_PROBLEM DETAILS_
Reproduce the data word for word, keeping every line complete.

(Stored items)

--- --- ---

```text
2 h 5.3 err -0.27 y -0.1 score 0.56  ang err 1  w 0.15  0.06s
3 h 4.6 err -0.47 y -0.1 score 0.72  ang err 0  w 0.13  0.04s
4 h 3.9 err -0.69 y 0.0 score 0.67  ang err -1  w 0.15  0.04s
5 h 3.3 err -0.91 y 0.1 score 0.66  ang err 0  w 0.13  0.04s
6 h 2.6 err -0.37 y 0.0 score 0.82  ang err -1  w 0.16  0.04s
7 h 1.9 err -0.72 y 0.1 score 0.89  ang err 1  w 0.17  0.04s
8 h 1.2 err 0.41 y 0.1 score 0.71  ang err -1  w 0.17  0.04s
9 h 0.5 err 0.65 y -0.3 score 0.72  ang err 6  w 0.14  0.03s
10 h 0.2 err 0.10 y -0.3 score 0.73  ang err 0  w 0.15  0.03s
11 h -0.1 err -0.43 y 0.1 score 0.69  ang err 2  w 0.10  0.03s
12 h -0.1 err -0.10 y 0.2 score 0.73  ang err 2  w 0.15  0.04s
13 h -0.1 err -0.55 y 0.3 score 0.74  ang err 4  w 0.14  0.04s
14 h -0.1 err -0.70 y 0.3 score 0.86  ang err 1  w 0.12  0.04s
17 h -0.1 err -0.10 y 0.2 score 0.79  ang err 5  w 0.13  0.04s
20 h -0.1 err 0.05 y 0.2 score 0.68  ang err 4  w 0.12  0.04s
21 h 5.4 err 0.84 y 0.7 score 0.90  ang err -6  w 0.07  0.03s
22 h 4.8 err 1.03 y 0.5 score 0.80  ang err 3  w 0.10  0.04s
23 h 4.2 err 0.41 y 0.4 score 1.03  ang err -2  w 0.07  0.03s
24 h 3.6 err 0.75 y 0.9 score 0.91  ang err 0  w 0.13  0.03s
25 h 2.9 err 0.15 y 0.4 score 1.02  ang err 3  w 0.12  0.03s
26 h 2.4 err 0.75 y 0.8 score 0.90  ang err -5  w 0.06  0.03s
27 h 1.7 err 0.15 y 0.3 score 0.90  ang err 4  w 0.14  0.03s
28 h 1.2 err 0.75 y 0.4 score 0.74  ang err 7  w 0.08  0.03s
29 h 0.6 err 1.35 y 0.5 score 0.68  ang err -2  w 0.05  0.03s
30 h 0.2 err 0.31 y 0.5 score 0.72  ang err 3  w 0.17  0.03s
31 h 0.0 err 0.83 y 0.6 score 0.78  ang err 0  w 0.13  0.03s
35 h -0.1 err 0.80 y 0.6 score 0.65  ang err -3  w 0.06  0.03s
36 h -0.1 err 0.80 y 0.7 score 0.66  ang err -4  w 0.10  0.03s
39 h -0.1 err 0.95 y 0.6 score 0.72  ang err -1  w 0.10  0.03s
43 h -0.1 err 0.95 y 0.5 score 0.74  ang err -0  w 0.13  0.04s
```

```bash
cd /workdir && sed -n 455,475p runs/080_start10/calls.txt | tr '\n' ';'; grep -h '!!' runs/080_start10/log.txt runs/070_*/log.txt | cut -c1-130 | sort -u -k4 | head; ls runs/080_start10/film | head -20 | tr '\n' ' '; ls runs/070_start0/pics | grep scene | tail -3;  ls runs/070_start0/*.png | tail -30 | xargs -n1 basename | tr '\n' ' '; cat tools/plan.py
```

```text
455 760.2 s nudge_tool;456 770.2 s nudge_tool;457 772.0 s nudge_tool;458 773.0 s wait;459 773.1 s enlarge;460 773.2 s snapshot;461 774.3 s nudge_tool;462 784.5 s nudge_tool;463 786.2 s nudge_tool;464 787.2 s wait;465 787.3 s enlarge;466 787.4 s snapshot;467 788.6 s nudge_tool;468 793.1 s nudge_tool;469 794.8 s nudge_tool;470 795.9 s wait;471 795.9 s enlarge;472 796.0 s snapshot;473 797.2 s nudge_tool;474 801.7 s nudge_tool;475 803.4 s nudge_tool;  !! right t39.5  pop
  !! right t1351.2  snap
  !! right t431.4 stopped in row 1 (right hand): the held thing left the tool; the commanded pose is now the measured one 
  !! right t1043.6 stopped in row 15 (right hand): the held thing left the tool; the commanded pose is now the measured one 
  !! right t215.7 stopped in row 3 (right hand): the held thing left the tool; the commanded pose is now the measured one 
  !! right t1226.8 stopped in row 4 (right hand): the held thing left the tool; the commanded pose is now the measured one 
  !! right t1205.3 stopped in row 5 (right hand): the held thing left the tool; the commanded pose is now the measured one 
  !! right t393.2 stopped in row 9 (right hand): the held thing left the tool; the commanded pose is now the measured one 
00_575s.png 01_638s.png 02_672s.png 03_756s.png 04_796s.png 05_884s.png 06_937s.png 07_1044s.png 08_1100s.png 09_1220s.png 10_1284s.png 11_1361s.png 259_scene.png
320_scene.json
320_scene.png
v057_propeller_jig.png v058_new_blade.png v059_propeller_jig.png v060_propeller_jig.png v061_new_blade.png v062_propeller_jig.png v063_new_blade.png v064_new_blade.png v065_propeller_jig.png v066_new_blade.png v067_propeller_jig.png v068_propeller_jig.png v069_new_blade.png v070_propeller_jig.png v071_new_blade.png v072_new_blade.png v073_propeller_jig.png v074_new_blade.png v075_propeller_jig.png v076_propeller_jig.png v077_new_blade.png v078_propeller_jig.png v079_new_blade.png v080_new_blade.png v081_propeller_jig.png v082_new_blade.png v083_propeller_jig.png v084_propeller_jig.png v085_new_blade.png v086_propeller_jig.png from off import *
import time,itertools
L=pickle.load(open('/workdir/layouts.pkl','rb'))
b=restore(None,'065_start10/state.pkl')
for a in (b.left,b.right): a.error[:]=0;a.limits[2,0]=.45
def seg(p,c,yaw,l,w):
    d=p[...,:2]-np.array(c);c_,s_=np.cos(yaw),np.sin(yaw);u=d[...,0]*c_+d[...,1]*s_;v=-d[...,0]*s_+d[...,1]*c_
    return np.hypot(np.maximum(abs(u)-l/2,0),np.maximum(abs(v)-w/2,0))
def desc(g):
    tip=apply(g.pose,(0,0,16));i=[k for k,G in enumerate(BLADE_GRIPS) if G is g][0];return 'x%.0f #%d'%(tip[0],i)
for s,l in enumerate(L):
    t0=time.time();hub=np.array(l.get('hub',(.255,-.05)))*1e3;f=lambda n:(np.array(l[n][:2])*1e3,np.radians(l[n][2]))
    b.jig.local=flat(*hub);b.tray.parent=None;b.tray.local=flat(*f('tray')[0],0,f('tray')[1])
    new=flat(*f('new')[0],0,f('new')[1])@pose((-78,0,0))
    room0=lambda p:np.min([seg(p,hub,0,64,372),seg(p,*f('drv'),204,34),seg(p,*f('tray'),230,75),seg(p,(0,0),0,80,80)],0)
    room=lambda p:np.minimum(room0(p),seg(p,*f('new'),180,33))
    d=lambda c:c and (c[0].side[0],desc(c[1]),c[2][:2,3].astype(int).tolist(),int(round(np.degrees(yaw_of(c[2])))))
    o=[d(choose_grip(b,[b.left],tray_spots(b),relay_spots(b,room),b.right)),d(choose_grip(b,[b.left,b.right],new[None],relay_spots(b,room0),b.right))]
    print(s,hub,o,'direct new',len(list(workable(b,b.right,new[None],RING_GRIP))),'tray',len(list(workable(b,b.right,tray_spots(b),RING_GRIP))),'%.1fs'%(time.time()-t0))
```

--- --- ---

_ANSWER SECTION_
```text
2 h 5.3 err -0.27 y -0.1 score 0.56  ang err 1  w 0.15  0.06s
3 h 4.6 err -0.47 y -0.1 score 0.72  ang err 0  w 0.13  0.04s
4 h 3.9 err -0.69 y 0.0 score 0.67  ang err -1  w 0.15  0.04s
5 h 3.3 err -0.91 y 0.1 score 0.66  ang err 0  w 0.13  0.04s
6 h 2.6 err -0.37 y 0.0 score 0.82  ang err -1  w 0.16  0.04s
7 h 1.9 err -0.72 y 0.1 score 0.89  ang err 1  w 0.17  0.04s
8 h 1.2 err 0.41 y 0.1 score 0.71  ang err -1  w 0.17  0.04s
9 h 0.5 err 0.65 y -0.3 score 0.72  ang err 6  w 0.14  0.03s
10 h 0.2 err 0.10 y -0.3 score 0.73  ang err 0  w 0.15  0.03s
11 h -0.1 err -0.43 y 0.1 score 0.69  ang err 2  w 0.10  0.03s
12 h -0.1 err -0.10 y 0.2 score 0.73  ang err 2  w 0.15  0.04s
13 h -0.1 err -0.55 y 0.3 score 0.74  ang err 4  w 0.14  0.04s
14 h -0.1 err -0.70 y 0.3 score 0.86  ang err 1  w 0.12  0.04s
17 h -0.1 err -0.10 y 0.2 score 0.79  ang err 5  w 0.13  0.04s
20 h -0.1 err 0.05 y 0.2 score 0.68  ang err 4  w 0.12  0.04s
21 h 5.4 err 0.84 y 0.7 score 0.90  ang err -6  w 0.07  0.03s
22 h 4.8 err 1.03 y 0.5 score 0.80  ang err 3  w 0.10  0.04s
23 h 4.2 err 0.41 y 0.4 score 1.03  ang err -2  w 0.07  0.03s
24 h 3.6 err 0.75 y 0.9 score 0.91  ang err 0  w 0.13  0.03s
25 h 2.9 err 0.15 y 0.4 score 1.02  ang err 3  w 0.12  0.03s
26 h 2.4 err 0.75 y 0.8 score 0.90  ang err -5  w 0.06  0.03s
27 h 1.7 err 0.15 y 0.3 score 0.90  ang err 4  w 0.14  0.03s
28 h 1.2 err 0.75 y 0.4 score 0.74  ang err 7  w 0.08  0.03s
29 h 0.6 err 1.35 y 0.5 score 0.68  ang err -2  w 0.05  0.03s
30 h 0.2 err 0.31 y 0.5 score 0.72  ang err 3  w 0.17  0.03s
31 h 0.0 err 0.83 y 0.6 score 0.78  ang err 0  w 0.13  0.03s
35 h -0.1 err 0.80 y 0.6 score 0.65  ang err -3  w 0.06  0.03s
36 h -0.1 err 0.80 y 0.7 score 0.66  ang err -4  w 0.10  0.03s
39 h -0.1 err 0.95 y 0.6 score 0.72  ang err -1  w 0.10  0.03s
43 h -0.1 err 0.95 y 0.5 score 0.74  ang err -0  w 0.13  0.04s
```

```bash
cd /workdir && sed -n 455,475p runs/080_start10/calls.txt | tr '\n' ';'; grep -h '!!' runs/080_start10/log.txt runs/070_*/log.txt | cut -c1-130 | sort -u -k4 | head; ls runs/080_start10/film | head -20 | tr '\n' ' '; ls runs/070_start0/pics | grep scene | tail -3;  ls runs/070_start0/*.png | tail -30 | xargs -n1 basename | tr '\n' ' '; cat tools/plan.py
```

```text
455 760.2 s nudge_tool;456 770.2 s nudge_tool;457 772.0 s nudge_tool;458 773.0 s wait;459 773.1 s enlarge;460 773.2 s snapshot;461 774.3 s nudge_tool;462 784.5 s nudge_tool;463 786.2 s nudge_tool;464 787.2 s wait;465 787.3 s enlarge;466 787.4 s snapshot;467 788.6 s nudge_tool;468 793.1 s nudge_tool;469 794.8 s nudge_tool;470 795.9 s wait;471 795.9 s enlarge;472 796.0 s snapshot;473 797.2 s nudge_tool;474 801.7 s nudge_tool;475 803.4 s nudge_tool;  !! right t39.5  pop
  !! right t1351.2  snap
  !! right t431.4 stopped in row 1 (right hand): the held thing left the tool; the commanded pose is now the measured one 
  !! right t1043.6 stopped in row 15 (right hand): the held thing left the tool; the commanded pose is now the measured one 
  !! right t215.7 stopped in row 3 (right hand): the held thing left the tool; the commanded pose is now the measured one 
  !! right t1226.8 stopped in row 4 (right hand): the held thing left the tool; the commanded pose is now the measured one 
  !! right t1205.3 stopped in row 5 (right hand): the held thing left the tool; the commanded pose is now the measured one 
  !! right t393.2 stopped in row 9 (right hand): the held thing left the tool; the commanded pose is now the measured one 
00_575s.png 01_638s.png 02_672s.png 03_756s.png 04_796s.png 05_884s.png 06_937s.png 07_1044s.png 08_1100s.png 09_1220s.png 10_1284s.png 11_1361s.png 259_scene.png
320_scene.json
320_scene.png
v057_propeller_jig.png v058_new_blade.png v059_propeller_jig.png v060_propeller_jig.png v061_new_blade.png v062_propeller_jig.png v063_new_blade.png v064_new_blade.png v065_propeller_jig.png v066_new_blade.png v067_propeller_jig.png v068_propeller_jig.png v069_new_blade.png v070_propeller_jig.png v071_new_blade.png v072_new_blade.png v073_propeller_jig.png v074_new_blade.png v075_propeller_jig.png v076_propeller_jig.png v077_new_blade.png v078_propeller_jig.png v079_new_blade.png v080_new_blade.png v081_propeller_jig.png v082_new_blade.png v083_propeller_jig.png v084_propeller_jig.png v085_new_blade.png v086_propeller_jig.png from off import *
import time,itertools
L=pickle.load(open('/workdir/layouts.pkl','rb'))
b=restore(None,'065_start10/state.pkl')
for a in (b.left,b.right): a.error[:]=0;a.limits[2,0]=.45
def seg(p,c,yaw,l,w):
    d=p[...,:2]-np.array(c);c_,s_=np.cos(yaw),np.sin(yaw);u=d[...,0]*c_+d[...,1]*s_;v=-d[...,0]*s_+d[...,1]*c_
    return np.hypot(np.maximum(abs(u)-l/2,0),np.maximum(abs(v)-w/2,0))
def desc(g):
    tip=apply(g.pose,(0,0,16));i=[k for k,G in enumerate(BLADE_GRIPS) if G is g][0];return 'x%.0f #%d'%(tip[0],i)
for s,l in enumerate(L):
    t0=time.time();hub=np.array(l.get('hub',(.255,-.05)))*1e3;f=lambda n:(np.array(l[n][:2])*1e3,np.radians(l[n][2]))
    b.jig.local=flat(*hub);b.tray.parent=None;b.tray.local=flat(*f('tray')[0],0,f('tray')[1])
    new=flat(*f('new')[0],0,f('new')[1])@pose((-78,0,0))
    room0=lambda p:np.min([seg(p,hub,0,64,372),seg(p,*f('drv'),204,34),seg(p,*f('tray'),230,75),seg(p,(0,0),0,80,80)],0)
    room=lambda p:np.minimum(room0(p),seg(p,*f('new'),180,33))
    d=lambda c:c and (c[0].side[0],desc(c[1]),c[2][:2,3].astype(int).tolist(),int(round(np.degrees(yaw_of(c[2])))))
    o=[d(choose_grip(b,[b.left],tray_spots(b),relay_spots(b,room),b.right)),d(choose_grip(b,[b.left,b.right],new[None],relay_spots(b,room0),b.right))]
    print(s,hub,o,'direct new',len(list(workable(b,b.right,new[None],RING_GRIP))),'tray',len(list(workable(b,b.right,tray_spots(b),RING_GRIP))),'%.1fs'%(time.time()-t0))
```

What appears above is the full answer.